(From Huw's blog)
In Communist countries the persecution is as bad as it ever was. In the Arab countries, where permission is needed to celebrate the Eucharist, Melkite, Orthodox, Baptist and Anglican communities fellowship freely because there is so much hatred that any priest will do – much to the scandal of Americans who want a “pure” church. Christians in Israel put up with Islamist suicide bombers on the one hand and Jewish people stealing their homes on the other, Jewish Soldiers and Islamists shoot at them. Muslims own the holy sites and adjacent land and Israelis can and do close them at will. And we worry about Christmas trees and manger scenes.
We’re distracted with what Wal*Mart employees get to say or do not say in the “holiday season”, yet we forget to feed the poor, visit the prisoner, to offer hospitality in God’s name. We’re terrified of a new mosque being built in out town or city, yet we put more import on rebuilding “touchdown Jesus” than we do on learning how to love like Jesus. We put more concern behind rebuilding a destroyed Church than evangelizing to fill our empty, but already existing Churches.
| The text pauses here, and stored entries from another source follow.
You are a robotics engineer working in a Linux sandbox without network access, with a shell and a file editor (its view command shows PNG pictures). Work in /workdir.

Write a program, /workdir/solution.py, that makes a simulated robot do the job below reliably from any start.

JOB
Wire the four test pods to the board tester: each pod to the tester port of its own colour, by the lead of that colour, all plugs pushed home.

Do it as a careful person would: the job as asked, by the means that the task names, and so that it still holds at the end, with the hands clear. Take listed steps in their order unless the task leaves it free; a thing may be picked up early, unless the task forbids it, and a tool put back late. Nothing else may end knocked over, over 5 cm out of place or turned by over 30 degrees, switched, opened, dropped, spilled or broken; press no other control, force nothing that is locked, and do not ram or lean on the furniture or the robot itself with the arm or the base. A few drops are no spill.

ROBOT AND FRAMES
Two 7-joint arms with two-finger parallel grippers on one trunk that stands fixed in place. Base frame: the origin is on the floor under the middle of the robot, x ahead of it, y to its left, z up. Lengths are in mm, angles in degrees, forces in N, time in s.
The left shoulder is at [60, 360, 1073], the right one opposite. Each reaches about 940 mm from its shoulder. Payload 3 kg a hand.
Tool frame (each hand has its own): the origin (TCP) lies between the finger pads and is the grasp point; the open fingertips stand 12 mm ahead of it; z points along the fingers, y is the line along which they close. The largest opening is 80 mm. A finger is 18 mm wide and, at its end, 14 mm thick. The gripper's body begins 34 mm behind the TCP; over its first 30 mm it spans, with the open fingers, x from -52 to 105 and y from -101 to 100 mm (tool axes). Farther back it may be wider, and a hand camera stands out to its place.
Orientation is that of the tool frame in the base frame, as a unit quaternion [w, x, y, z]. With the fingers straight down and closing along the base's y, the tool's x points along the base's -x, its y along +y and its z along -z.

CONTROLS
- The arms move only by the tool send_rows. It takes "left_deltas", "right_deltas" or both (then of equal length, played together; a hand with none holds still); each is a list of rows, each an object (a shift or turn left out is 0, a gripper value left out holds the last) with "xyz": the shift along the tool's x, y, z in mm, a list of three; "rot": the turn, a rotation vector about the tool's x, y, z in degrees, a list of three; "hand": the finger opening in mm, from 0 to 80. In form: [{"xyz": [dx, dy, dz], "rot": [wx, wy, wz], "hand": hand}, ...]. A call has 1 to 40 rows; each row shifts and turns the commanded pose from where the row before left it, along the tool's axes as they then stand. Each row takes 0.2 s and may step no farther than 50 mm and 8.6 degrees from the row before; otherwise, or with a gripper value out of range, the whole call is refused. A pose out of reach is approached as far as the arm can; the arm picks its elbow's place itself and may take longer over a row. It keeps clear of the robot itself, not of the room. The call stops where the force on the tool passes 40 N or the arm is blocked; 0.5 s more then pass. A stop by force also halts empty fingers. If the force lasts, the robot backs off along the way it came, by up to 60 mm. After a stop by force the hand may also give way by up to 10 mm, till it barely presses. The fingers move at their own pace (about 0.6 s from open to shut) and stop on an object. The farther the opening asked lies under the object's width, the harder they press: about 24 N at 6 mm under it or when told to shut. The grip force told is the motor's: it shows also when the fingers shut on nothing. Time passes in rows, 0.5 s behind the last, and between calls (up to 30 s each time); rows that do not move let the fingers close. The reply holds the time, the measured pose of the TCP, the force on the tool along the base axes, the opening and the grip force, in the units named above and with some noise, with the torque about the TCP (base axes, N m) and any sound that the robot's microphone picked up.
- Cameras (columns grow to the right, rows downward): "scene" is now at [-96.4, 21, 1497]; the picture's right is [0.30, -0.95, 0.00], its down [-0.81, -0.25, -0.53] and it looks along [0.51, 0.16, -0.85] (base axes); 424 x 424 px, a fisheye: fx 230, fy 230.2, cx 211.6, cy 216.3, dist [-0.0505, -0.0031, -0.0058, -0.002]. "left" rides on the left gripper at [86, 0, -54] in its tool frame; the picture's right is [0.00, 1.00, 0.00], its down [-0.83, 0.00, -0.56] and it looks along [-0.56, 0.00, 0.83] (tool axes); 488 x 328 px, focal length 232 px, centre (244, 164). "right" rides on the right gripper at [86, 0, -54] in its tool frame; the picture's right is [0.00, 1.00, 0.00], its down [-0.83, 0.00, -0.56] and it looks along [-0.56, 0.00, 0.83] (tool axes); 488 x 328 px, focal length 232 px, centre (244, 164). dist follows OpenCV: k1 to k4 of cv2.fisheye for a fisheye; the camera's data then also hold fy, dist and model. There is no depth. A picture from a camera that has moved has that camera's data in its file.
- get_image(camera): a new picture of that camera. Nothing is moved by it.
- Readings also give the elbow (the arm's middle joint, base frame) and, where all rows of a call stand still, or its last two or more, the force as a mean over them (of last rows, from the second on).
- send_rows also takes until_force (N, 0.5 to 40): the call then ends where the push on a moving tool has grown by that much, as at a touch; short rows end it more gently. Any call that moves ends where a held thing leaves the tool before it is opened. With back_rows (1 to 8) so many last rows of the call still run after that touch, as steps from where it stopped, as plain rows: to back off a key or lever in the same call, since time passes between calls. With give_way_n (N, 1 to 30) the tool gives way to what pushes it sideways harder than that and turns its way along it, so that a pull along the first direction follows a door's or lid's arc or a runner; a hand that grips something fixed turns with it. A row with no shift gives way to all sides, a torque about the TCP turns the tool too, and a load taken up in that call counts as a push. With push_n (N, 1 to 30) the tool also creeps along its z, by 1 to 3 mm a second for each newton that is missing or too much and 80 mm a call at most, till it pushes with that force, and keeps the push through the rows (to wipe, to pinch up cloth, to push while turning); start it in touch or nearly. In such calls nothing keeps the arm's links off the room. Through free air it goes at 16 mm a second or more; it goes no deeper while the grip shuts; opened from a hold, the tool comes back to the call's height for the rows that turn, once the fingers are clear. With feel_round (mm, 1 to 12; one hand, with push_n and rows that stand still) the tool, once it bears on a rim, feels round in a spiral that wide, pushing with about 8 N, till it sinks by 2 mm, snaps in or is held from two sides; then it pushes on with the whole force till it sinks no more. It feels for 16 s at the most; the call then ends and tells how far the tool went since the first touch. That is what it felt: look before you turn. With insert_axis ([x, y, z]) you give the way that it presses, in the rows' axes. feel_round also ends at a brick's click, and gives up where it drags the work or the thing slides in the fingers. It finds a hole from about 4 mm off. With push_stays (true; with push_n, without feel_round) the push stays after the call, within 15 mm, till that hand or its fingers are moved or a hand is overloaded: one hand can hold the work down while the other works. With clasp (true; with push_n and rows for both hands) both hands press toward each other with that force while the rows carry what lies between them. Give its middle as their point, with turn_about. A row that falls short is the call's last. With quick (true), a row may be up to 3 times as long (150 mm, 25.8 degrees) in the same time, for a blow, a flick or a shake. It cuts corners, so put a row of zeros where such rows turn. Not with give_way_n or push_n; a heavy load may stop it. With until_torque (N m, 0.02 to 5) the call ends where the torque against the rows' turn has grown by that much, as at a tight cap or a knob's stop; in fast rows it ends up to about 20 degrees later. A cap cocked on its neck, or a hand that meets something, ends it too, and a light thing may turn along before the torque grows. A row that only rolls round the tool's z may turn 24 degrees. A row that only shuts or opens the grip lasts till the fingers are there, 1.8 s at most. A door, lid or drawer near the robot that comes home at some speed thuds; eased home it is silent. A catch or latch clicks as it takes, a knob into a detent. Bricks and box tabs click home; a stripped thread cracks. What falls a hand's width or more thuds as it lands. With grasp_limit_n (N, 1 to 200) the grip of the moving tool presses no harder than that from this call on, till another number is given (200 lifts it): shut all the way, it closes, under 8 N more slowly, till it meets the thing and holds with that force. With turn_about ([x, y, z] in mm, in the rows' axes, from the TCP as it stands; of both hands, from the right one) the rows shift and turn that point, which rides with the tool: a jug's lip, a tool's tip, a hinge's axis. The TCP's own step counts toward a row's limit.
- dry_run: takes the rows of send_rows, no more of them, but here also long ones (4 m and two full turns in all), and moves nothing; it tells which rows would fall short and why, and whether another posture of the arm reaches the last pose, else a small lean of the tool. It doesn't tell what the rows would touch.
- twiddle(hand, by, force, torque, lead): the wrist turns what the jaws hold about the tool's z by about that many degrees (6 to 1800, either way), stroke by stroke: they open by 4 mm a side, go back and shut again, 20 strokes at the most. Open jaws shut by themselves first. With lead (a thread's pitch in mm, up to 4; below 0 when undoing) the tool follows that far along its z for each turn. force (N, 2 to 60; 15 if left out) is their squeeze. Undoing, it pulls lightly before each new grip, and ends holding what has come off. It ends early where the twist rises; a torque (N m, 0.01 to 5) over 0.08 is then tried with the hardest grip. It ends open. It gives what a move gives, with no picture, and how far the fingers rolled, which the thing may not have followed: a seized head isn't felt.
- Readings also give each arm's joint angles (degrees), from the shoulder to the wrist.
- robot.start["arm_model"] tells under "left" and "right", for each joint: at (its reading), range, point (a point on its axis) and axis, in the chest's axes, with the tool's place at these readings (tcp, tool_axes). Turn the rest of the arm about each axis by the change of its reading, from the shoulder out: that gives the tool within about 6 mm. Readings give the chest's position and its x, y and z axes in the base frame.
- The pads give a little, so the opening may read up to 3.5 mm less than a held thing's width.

We confuse ethnic and political battles (both present, and in recent or ancient history – Byzantium, Russia, Turkey) with God’s promises that the gates of Hell will not prevail against the Church. And while we daily relive our resentment about those secular battles, we forget to turn the tables ourselves, asking how, as Americans, we benefit from enslaved Muslims, Hindus and Buddhists in China and Indonesia and India or how we’ve been stealing land from Natives – and continue to harvest profit form the theft.
We confuse our drive for revenge for wrongs imagined against us – or against our recent and ancient ancestors – with preaching the Gospel in our actions, with our very lives. We forget to forgive, pray for and love those we imagine to be our enemies. Instead of forgiving them, we castigate them in the press and on our blogs. We file lawsuits against them. We demand our RIGHTS! We demand JUSTICE! So we call it but what we want is REVENGE.
We confuse attacks against the country in which we accidentally live with attacks against our God. We confuse secular policy with Christian conduct (ie, same-sex marriage, prayer in schools), yet we only do so when it makes us happy (ie, divorce laws) or gives us pride of place – no one seems to want to begin a football game with the Shahada. We don’t want our baseball players yelling “Allahu AKbar” even if they’re Arab-speaking Christians.
Martyrs had their tongues cut out, their intestines spooled on the masts of ships. Martyrs lost their eyes and their hands and their feet. Martyrs were pierced and stoned and shot at. Martyrs were taken from their families, imprisoned, enslaved. We lament the loss of “freedoms” which do nothing for us but distract us from the Gospel.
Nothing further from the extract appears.